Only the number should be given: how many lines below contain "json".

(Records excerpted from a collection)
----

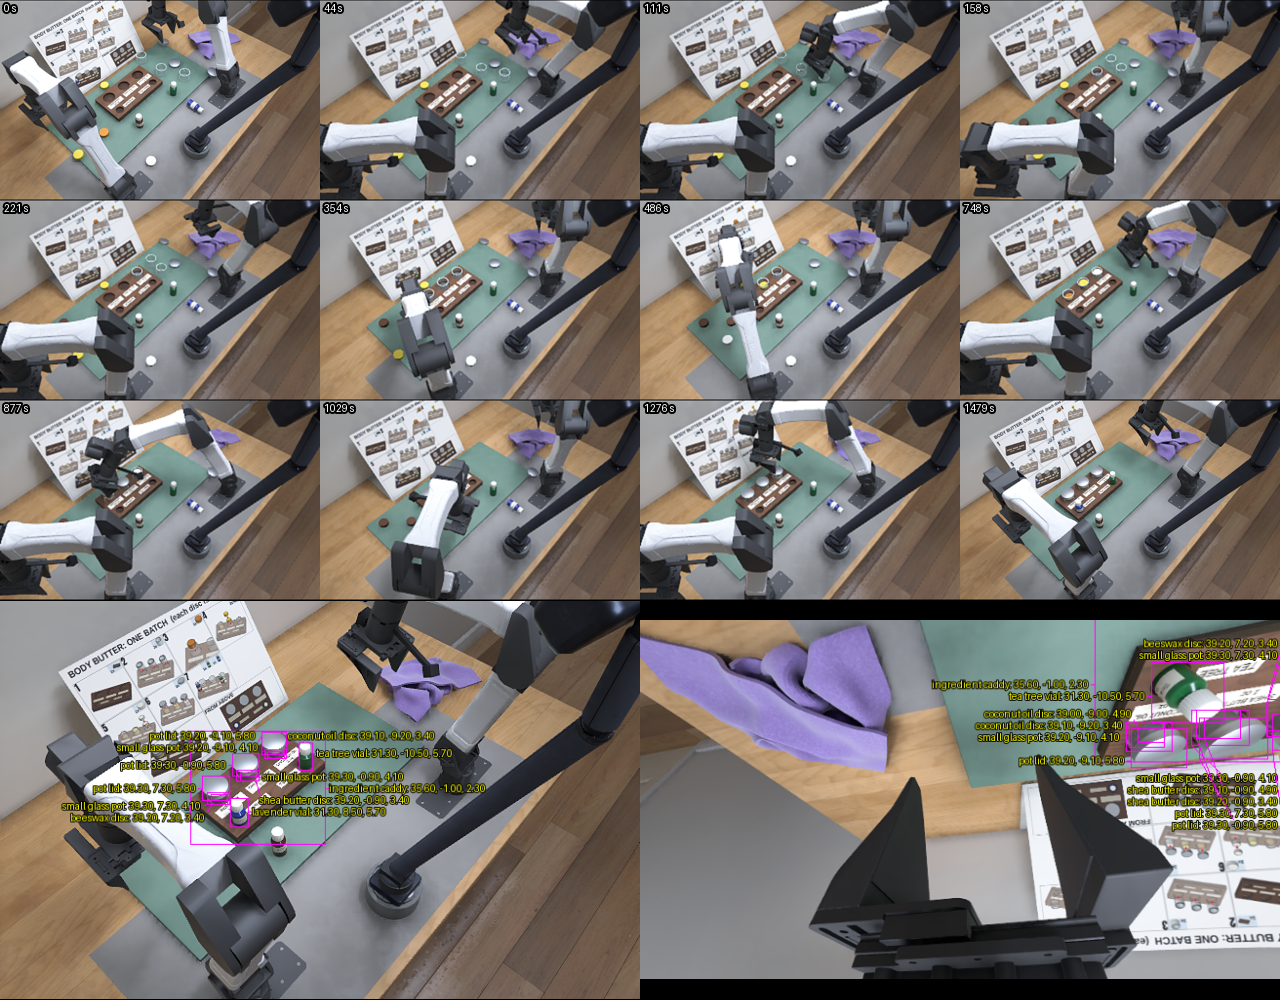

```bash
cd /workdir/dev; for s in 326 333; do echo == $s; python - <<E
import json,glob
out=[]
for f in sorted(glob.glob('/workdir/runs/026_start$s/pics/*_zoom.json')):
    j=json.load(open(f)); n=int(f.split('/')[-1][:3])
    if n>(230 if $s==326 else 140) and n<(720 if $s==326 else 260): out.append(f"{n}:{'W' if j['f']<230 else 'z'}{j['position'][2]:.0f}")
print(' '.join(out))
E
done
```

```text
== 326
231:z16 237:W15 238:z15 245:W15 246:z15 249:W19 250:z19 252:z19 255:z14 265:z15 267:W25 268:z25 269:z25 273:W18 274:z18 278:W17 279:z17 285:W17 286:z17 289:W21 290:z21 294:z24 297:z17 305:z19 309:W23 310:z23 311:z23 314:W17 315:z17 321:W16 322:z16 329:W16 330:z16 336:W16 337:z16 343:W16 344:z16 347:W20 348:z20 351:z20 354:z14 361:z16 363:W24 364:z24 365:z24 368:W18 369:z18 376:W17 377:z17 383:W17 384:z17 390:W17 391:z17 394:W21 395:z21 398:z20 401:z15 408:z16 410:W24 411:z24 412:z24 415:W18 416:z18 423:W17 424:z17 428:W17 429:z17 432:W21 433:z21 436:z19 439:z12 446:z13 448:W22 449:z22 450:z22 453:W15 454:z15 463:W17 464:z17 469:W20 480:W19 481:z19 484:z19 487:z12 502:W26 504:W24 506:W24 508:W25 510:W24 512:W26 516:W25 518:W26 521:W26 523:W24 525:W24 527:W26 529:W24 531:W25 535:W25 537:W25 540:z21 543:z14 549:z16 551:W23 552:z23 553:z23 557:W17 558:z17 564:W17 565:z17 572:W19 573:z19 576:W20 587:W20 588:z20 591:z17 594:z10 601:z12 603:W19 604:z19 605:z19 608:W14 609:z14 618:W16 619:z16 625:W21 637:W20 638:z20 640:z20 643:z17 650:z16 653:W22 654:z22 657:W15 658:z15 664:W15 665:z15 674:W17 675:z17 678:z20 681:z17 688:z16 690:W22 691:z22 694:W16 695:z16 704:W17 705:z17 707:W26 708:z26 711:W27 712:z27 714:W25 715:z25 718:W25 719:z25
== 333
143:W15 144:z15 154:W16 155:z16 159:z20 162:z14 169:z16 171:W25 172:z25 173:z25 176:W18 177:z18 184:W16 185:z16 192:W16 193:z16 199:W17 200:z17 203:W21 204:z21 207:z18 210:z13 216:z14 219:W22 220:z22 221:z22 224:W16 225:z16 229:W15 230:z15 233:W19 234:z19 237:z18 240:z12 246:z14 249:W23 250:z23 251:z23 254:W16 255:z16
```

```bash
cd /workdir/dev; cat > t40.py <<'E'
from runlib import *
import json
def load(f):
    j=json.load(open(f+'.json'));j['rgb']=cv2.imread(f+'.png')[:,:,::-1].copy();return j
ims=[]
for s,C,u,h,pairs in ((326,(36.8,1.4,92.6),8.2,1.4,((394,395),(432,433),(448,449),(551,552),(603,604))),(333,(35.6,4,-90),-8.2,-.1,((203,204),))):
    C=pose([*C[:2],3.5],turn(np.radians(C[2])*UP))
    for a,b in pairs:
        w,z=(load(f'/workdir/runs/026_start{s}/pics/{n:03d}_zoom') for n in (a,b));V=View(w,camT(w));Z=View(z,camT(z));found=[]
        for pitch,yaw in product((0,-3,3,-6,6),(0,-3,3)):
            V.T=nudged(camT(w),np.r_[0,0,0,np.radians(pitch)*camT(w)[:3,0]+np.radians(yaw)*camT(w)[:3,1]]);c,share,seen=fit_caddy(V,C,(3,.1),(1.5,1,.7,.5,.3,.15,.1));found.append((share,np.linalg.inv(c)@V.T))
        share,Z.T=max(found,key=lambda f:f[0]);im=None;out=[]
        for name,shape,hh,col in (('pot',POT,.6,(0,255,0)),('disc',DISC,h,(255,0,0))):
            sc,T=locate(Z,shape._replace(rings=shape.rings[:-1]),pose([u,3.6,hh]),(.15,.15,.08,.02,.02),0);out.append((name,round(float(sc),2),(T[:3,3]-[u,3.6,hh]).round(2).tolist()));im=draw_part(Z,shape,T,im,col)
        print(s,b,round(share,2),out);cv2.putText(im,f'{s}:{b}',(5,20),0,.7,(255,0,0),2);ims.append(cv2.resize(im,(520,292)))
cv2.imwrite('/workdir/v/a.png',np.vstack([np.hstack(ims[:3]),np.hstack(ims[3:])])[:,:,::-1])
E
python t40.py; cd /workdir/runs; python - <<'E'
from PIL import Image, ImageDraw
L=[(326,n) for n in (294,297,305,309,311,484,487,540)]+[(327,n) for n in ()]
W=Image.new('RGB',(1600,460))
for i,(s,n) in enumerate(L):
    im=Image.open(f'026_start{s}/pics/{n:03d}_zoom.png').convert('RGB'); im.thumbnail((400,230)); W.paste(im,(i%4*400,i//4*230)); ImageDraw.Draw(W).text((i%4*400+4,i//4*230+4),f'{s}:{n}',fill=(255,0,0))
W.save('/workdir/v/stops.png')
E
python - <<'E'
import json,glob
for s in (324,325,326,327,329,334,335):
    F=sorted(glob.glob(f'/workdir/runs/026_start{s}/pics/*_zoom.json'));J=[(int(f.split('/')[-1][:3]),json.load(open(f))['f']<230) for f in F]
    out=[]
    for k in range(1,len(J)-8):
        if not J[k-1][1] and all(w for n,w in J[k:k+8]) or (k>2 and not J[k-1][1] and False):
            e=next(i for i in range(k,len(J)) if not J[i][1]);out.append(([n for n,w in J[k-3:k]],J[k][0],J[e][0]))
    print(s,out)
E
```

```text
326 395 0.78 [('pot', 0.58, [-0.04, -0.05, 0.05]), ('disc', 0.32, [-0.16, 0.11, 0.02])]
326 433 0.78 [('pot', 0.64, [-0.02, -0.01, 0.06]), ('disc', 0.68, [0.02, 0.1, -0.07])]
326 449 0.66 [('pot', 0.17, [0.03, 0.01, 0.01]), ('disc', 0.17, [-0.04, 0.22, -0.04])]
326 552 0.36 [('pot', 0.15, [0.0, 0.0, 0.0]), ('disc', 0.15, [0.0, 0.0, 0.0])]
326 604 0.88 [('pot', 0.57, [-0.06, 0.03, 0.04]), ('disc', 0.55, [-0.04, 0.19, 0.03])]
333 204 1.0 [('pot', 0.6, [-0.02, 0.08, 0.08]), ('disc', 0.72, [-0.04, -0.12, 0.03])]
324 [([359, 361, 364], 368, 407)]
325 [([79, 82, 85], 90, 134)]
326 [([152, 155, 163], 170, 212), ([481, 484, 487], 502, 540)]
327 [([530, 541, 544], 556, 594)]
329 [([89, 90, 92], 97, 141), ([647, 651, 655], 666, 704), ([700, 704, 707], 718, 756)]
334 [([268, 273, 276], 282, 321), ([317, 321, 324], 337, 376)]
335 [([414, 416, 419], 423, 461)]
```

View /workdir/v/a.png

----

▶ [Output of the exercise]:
7